Psychiatric disorders are common among male remand prisoners, many of whom have a serious mental illness, researchers said today.

At one prison, Durham, only a fraction of inmates with a mental disorder were recognised as being ill by medical staff, the researchers found.

A study covering 13 adult men's prisons and three young offenders' institutions in England and Wales diagnosed psychiatric disorder in 63% of the remand inmates. Substance misuse accounted for 38% of these cases.

Writing in the British Medical Journal, doctors from the London Institute of Psychiatry concluded: "Extrapolation of our results suggest that the remand population as a whole probably contains about 680 men who need transfer to hospital for psychiatric treatment, including about 380 prisoners with serious mental illness."

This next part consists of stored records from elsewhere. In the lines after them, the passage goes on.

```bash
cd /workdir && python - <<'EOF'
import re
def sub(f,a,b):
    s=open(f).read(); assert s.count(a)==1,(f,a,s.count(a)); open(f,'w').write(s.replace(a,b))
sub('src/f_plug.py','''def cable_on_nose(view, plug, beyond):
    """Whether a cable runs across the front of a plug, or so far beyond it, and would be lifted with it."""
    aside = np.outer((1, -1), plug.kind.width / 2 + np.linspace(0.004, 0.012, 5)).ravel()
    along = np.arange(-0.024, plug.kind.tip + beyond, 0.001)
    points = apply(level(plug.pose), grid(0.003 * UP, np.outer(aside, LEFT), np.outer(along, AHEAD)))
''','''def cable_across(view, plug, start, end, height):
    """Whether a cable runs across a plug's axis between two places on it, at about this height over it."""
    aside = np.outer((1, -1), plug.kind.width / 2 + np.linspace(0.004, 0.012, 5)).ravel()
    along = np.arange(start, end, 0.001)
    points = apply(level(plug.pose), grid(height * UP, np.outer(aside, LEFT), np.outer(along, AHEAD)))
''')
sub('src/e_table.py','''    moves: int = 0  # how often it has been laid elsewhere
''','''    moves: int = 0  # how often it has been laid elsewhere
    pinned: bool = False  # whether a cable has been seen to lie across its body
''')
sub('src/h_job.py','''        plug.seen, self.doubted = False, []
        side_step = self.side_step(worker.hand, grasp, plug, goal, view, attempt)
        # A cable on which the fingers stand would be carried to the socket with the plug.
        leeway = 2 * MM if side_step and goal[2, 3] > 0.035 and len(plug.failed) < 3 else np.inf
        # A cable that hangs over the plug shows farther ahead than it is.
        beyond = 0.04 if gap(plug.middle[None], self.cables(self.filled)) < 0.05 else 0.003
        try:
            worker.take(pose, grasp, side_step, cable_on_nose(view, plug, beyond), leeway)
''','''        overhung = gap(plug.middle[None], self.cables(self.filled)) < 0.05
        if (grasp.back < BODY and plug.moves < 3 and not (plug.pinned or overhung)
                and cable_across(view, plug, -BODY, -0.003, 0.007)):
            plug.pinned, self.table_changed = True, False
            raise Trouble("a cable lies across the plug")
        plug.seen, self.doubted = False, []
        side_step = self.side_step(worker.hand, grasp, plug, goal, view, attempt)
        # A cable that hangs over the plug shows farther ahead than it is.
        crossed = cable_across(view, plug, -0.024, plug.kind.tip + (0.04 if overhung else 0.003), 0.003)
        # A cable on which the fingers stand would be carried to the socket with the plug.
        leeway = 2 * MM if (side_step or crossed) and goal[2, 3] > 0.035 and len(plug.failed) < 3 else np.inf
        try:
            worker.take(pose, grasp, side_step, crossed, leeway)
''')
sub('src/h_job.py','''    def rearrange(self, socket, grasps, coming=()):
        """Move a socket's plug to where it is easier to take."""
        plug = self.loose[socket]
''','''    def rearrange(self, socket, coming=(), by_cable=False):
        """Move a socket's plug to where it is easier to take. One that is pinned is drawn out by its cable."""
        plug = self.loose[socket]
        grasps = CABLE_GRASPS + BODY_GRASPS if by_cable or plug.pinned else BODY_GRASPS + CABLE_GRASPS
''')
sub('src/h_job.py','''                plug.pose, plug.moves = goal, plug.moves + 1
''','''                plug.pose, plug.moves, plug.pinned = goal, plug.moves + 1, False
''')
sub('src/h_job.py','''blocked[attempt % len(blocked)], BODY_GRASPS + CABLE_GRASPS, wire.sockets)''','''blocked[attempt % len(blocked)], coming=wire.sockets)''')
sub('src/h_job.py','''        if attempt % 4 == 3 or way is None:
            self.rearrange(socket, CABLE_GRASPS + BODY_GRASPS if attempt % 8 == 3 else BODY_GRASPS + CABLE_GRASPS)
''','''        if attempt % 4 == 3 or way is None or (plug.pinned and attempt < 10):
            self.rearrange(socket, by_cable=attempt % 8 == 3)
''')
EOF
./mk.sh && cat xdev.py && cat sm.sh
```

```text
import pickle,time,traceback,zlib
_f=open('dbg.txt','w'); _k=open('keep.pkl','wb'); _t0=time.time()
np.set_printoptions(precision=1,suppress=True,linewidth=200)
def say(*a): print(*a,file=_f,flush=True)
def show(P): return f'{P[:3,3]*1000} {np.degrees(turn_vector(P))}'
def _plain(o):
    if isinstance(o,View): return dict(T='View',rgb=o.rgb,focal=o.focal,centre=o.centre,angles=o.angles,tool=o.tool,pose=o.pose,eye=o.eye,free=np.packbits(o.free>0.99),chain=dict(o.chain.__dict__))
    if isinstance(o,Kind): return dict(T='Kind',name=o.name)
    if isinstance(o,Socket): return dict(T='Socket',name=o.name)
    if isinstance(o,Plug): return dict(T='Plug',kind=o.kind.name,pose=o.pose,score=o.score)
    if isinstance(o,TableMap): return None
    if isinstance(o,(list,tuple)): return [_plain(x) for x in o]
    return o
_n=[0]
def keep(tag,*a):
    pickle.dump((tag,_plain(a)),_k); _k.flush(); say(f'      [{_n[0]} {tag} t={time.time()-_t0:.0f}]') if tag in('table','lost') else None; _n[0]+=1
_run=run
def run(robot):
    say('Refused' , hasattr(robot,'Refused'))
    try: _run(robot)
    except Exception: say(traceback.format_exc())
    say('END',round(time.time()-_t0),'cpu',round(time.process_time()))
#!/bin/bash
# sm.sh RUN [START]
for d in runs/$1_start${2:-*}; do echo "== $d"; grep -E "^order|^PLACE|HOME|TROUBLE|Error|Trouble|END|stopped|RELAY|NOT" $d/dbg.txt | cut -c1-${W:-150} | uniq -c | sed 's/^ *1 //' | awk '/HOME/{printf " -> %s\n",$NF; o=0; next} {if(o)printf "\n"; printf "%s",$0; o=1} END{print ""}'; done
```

Psychoses - disorders like schizophrenia which prevent sufferers thinking rationally - were present in the prisoners at four or five times the level found in the general population.

The authors judged that 9% of the men in the study needed transfer to an NHS psychiatric bed outside prison.

The findings were backed up by the results of a second study, also published in the BMJ, which focused on Durham prison.

It showed that more than a quarter of male remand prisoners admitted to the jail had a serious mental disorder, but only a fraction were recognised by the prison medical staff.

Researchers from the Department of Forensic Psychiatry, University of Newcastle upon Tyne, identified 148 men as having one or more mental disorders on entering prison on remand.

Of these, only 34 had been identified by the prison reception screening as having mental disorders. Just six of the 24 men identified by the researchers as having acute psychosis were picked out by prison screening.

The researchers said only two fifths of remand prisoners who needed urgent psychiatric treatment were admitted to the prison hospital.

They added: "Not only is the prevalence of mental disorder, in particular severe mental illness, high in this population, but the numbers identified at reception are low and subsequent management in prison is poor."